Chuck Ehlschlaeger による GRASS 用ランダム フィールド ソフトウェア

博士論文の一環として、GRASS (4.1 および XNUMX および XNUMX) を支援するいくつかのプログラムをまとめました。
を超えて)空間データの不確実性モデルを開発します。 役に立つと思いますし、
信頼できる。 次の論文でその使用法が明確になる可能性があります。

· Ehlschlaeger、CR、Shortridge、AM、Goodchild、M​​F、1997 年。空間の視覚化
アニメーションを使用したデータの不確実性。 コンピュータと地球科学 23、387-395。
土井:10.1016/S0098-3004(97)00005-8

· 地理解析のための標高データの不確実性のモデリング、Charles R.
エールシュレーガー、アシュトン・M・ショートリッジ。 第7回インターナショナルの議事録
空間データ処理に関するシンポジウム、オランダ、デルフト、1996 年 XNUMX 月。

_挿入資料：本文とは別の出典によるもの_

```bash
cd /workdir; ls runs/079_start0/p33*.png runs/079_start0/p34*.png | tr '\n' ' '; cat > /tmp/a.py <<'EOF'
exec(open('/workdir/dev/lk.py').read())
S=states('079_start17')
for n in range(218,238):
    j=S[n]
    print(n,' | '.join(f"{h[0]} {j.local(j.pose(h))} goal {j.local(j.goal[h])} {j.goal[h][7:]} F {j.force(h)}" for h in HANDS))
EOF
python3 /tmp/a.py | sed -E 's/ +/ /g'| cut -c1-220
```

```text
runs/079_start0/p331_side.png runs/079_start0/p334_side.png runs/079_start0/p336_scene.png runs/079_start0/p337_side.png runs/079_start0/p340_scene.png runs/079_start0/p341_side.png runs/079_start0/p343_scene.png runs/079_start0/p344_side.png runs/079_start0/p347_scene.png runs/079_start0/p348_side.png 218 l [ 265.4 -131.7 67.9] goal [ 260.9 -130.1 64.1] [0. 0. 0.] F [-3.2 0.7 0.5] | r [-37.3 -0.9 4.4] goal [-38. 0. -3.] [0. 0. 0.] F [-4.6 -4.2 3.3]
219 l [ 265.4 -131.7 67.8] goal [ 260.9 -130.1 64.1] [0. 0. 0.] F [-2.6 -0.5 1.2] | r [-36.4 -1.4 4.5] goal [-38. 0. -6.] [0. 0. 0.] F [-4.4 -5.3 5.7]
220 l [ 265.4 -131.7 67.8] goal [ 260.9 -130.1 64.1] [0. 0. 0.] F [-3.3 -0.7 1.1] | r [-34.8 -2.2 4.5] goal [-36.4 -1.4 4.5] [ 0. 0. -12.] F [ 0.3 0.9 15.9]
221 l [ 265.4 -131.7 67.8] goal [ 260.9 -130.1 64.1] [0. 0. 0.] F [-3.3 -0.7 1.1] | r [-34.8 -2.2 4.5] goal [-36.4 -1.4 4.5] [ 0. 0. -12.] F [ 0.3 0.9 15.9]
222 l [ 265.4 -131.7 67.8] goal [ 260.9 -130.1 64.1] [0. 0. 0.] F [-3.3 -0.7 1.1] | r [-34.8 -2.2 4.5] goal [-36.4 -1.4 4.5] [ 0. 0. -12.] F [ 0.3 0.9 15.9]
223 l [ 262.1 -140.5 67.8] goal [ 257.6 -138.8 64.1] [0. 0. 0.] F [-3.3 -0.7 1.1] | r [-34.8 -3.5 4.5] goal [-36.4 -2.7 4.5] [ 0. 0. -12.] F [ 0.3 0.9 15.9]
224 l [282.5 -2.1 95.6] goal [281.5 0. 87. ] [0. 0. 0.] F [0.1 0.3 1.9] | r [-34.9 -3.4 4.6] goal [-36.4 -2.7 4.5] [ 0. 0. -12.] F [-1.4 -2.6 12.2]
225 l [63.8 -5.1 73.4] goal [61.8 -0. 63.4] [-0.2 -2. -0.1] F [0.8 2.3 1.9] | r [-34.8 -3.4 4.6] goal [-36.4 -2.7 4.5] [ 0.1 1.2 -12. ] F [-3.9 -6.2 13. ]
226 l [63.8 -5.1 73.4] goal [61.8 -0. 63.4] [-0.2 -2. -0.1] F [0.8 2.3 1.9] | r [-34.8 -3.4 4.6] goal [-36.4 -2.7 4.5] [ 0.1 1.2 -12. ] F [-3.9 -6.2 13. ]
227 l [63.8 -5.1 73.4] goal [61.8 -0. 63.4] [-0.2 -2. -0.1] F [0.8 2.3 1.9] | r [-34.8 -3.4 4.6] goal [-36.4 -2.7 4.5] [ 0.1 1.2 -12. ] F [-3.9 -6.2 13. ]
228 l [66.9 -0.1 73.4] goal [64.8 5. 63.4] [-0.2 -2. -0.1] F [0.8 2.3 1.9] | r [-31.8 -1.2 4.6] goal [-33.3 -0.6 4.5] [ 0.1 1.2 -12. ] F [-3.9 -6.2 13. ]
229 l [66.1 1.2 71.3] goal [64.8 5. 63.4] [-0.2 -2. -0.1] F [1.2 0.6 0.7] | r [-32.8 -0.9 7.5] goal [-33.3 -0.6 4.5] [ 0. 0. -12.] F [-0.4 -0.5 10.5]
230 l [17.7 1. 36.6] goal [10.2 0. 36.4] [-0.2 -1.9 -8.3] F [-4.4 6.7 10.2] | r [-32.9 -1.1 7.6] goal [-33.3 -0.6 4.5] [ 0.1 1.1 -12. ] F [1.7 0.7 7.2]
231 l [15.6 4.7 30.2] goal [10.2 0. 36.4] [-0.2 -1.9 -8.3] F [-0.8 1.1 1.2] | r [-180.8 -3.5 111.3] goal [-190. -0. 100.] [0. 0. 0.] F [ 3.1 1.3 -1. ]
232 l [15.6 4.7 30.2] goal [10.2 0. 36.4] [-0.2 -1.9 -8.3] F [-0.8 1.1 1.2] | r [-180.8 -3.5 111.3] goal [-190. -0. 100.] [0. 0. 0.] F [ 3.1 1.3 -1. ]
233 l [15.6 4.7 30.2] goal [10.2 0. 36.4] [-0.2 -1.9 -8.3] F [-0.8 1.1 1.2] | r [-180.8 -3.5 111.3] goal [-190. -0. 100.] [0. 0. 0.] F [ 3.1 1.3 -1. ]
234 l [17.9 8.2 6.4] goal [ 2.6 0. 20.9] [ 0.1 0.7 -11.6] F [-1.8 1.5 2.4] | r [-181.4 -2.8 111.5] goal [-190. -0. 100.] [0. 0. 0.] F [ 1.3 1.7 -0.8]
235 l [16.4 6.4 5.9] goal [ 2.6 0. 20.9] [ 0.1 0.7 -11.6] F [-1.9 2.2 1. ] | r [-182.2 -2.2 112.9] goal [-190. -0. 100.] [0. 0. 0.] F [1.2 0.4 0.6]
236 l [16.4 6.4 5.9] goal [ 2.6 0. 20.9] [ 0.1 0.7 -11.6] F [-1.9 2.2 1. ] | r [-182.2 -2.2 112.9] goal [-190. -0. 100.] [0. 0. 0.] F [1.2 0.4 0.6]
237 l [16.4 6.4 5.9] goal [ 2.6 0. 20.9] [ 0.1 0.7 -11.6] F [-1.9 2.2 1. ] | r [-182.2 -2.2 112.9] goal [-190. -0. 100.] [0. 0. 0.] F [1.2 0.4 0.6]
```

· カテゴリカバレッジマップの不確実性への対処: 定義、視覚化、および
データ エラーの管理、Charles Ehlschlaeger と Michael Goodchild 著。 議事録、
情報・情報会議における地理情報システムに関するワークショップ
知識管理、ゲイサーズバーグメリーランド州、1994 年。

· 空間データの不確実性: データ エラーの定義、視覚化、および管理
チャールズ・エールシュレーガーとマイケル・グッドチャイルド。 議事録、GIS/LIS'94、pp. 246-253、
アリゾナ州フェニックス、1994 年。

onworks.net サービスを使用してオンラインで r.random.surfacegrass を使用する


無料のサーバーとワークステーション

Windows と Linux のアプリをダウンロード

Linuxコマンド

Ad




×
Advertisement
❤️ここでショッピング、予約、購入してください。料金はかかりません。これにより、サービスが無料で維持されます。